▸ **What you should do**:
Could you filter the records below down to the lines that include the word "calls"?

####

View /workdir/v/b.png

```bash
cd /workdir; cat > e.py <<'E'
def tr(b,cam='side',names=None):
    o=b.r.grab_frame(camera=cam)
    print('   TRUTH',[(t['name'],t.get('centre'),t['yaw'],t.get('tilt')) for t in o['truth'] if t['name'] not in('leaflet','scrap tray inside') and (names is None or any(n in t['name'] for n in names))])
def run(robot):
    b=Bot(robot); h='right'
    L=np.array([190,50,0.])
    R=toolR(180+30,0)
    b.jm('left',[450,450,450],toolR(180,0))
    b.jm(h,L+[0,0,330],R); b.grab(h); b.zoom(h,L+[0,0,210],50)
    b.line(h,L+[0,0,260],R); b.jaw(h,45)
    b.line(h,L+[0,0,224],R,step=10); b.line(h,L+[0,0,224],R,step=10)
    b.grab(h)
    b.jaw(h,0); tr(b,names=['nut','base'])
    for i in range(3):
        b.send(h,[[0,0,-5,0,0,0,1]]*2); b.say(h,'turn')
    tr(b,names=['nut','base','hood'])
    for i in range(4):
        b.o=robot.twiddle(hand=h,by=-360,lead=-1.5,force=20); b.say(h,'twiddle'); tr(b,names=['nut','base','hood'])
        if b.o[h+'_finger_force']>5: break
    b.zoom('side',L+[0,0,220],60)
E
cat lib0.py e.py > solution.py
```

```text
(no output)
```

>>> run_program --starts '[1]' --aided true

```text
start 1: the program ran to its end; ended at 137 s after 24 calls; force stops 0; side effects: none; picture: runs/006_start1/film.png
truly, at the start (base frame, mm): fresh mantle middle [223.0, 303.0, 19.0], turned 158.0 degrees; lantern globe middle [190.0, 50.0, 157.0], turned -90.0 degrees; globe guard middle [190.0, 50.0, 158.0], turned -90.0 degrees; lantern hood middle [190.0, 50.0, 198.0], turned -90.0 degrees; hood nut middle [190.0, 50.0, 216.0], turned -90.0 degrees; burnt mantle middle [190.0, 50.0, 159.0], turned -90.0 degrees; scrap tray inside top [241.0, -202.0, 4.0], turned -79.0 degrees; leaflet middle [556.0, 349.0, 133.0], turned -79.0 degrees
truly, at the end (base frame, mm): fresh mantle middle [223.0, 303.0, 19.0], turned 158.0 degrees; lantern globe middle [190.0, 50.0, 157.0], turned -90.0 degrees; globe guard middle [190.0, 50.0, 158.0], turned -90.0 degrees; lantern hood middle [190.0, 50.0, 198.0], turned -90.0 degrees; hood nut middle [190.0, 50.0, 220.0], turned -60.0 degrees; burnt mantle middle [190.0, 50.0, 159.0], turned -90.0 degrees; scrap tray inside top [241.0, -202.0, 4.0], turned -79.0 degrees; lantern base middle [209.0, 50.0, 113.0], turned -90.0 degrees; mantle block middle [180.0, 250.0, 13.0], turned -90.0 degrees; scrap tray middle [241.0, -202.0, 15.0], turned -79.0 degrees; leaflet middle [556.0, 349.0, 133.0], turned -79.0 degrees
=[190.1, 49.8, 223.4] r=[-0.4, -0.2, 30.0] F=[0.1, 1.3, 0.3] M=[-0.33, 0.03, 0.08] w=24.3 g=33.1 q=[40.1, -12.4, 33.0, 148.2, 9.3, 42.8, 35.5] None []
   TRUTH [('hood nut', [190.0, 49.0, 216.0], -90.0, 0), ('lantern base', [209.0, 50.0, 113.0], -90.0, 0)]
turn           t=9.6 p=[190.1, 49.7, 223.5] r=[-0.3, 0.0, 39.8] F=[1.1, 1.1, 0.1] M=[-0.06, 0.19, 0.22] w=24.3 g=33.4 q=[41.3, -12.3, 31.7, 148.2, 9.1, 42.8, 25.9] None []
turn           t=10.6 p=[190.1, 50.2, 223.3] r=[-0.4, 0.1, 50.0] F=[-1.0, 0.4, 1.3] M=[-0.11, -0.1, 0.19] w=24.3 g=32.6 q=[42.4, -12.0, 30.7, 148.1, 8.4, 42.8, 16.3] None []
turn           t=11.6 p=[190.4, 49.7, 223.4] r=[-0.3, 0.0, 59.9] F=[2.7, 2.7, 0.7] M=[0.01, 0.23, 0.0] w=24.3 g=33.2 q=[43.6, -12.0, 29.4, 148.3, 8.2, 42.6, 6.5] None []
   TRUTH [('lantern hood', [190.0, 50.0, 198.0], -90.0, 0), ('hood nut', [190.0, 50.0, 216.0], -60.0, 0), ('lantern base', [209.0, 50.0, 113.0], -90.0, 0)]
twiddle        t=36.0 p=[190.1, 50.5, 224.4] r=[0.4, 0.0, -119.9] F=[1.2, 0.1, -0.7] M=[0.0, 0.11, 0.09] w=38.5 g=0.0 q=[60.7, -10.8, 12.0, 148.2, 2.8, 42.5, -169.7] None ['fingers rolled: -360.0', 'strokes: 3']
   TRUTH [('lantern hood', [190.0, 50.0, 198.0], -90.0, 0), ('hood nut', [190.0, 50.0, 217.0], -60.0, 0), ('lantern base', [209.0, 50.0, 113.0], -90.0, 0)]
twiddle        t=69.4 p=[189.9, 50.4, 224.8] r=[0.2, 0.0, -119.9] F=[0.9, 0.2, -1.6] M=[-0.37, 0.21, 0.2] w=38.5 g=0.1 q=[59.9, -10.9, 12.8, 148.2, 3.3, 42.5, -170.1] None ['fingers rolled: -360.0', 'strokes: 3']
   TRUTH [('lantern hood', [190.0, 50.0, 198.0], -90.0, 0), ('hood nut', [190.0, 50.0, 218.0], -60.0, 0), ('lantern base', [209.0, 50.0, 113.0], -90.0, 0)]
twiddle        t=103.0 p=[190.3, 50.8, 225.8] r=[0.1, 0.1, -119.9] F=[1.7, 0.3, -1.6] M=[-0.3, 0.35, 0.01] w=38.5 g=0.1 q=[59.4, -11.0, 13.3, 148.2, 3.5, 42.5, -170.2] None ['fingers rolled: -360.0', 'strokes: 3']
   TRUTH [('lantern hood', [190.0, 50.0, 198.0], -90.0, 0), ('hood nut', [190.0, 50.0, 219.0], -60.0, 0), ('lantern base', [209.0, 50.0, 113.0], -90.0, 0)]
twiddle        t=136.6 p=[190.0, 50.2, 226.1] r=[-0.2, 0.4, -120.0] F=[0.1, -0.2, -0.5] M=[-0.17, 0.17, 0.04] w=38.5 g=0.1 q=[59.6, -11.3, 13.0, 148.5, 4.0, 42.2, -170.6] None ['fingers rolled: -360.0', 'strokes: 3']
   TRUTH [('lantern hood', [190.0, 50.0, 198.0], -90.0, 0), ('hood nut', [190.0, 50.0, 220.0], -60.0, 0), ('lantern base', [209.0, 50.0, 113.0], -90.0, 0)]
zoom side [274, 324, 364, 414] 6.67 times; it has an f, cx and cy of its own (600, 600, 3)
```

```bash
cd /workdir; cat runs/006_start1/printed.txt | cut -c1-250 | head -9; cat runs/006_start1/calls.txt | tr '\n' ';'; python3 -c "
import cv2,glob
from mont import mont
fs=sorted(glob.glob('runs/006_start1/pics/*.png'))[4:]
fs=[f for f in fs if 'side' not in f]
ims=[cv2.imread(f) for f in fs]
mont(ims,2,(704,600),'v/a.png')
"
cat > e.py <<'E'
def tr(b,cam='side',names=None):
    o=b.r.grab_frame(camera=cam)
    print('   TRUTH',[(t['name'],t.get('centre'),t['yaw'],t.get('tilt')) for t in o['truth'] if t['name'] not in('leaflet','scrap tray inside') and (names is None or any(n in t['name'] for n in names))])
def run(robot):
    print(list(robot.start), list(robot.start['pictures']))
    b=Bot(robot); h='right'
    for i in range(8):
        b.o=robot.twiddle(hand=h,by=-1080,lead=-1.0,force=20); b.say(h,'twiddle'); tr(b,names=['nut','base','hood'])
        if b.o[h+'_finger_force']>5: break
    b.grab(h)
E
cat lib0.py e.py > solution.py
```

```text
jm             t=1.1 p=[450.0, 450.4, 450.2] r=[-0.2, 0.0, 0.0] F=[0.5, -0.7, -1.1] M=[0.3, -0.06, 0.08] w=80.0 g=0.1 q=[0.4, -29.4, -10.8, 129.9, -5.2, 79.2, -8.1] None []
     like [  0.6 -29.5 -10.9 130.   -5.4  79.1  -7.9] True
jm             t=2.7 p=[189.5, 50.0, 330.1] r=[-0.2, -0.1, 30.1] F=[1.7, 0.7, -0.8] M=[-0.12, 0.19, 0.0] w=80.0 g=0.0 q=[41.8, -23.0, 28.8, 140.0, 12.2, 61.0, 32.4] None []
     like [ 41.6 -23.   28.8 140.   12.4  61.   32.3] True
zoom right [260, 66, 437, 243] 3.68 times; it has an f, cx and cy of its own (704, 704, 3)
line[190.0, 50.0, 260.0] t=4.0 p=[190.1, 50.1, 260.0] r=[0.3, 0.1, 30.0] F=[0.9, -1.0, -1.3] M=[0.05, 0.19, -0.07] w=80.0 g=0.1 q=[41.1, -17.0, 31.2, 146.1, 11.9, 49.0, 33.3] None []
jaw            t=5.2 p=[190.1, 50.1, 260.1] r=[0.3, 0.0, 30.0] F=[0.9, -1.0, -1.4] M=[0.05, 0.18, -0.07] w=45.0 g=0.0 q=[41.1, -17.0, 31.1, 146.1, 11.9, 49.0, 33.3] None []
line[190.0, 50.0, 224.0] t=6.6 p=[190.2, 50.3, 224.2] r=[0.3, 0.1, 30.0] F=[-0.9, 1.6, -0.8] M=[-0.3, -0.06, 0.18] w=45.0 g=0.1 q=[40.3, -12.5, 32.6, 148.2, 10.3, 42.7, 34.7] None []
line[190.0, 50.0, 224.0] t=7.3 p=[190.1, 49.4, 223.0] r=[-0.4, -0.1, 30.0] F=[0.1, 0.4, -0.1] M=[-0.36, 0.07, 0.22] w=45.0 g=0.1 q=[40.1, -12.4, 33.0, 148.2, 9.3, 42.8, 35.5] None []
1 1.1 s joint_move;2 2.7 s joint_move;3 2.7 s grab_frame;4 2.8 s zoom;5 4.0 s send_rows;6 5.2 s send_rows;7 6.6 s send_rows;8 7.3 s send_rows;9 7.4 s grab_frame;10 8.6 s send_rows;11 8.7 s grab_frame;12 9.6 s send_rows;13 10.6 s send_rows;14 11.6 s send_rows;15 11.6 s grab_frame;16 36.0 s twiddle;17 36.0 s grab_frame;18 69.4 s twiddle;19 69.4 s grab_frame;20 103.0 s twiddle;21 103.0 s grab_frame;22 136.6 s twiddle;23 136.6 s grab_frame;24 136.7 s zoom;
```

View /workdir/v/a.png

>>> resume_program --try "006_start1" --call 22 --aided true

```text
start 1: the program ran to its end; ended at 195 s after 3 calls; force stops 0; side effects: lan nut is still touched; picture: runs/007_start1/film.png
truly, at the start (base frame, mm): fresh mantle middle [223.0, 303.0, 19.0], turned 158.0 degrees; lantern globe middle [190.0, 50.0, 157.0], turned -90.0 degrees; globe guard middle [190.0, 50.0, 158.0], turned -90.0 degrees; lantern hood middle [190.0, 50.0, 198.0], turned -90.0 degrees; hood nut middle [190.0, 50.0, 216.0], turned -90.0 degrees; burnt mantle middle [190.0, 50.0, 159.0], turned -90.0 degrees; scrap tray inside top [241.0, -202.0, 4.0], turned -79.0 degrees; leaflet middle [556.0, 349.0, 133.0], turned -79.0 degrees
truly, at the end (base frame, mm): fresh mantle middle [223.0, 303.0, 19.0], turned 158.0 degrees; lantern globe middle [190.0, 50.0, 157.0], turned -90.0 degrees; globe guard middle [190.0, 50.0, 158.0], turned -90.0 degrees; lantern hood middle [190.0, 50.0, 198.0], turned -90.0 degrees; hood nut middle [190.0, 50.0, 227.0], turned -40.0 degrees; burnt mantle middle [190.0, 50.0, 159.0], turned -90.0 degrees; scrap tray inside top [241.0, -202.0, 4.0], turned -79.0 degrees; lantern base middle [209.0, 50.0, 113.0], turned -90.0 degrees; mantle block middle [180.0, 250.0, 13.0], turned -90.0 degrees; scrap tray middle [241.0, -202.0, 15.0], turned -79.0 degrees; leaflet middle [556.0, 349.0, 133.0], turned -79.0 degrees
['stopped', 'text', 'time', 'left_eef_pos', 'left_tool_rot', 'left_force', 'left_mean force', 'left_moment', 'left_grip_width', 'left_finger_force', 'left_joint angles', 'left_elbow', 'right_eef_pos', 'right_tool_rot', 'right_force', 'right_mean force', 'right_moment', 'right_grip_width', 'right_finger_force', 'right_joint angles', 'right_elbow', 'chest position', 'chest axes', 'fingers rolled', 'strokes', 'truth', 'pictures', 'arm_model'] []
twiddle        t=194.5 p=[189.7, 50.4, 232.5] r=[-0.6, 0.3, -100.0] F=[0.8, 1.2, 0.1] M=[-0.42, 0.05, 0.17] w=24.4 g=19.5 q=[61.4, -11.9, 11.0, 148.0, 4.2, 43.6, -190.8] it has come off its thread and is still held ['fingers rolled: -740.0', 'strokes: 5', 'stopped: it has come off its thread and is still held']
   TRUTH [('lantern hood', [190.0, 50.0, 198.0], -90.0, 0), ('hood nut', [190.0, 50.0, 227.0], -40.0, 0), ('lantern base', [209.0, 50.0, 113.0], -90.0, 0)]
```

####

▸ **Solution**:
start 1: the program ran to its end; ended at 137 s after 24 calls; force stops 0; side effects: none; picture: runs/006_start1/film.png
cd /workdir; cat runs/006_start1/printed.txt | cut -c1-250 | head -9; cat runs/006_start1/calls.txt | tr '\n' ';'; python3 -c "
start 1: the program ran to its end; ended at 195 s after 3 calls; force stops 0; side effects: lan nut is still touched; picture: runs/007_start1/film.png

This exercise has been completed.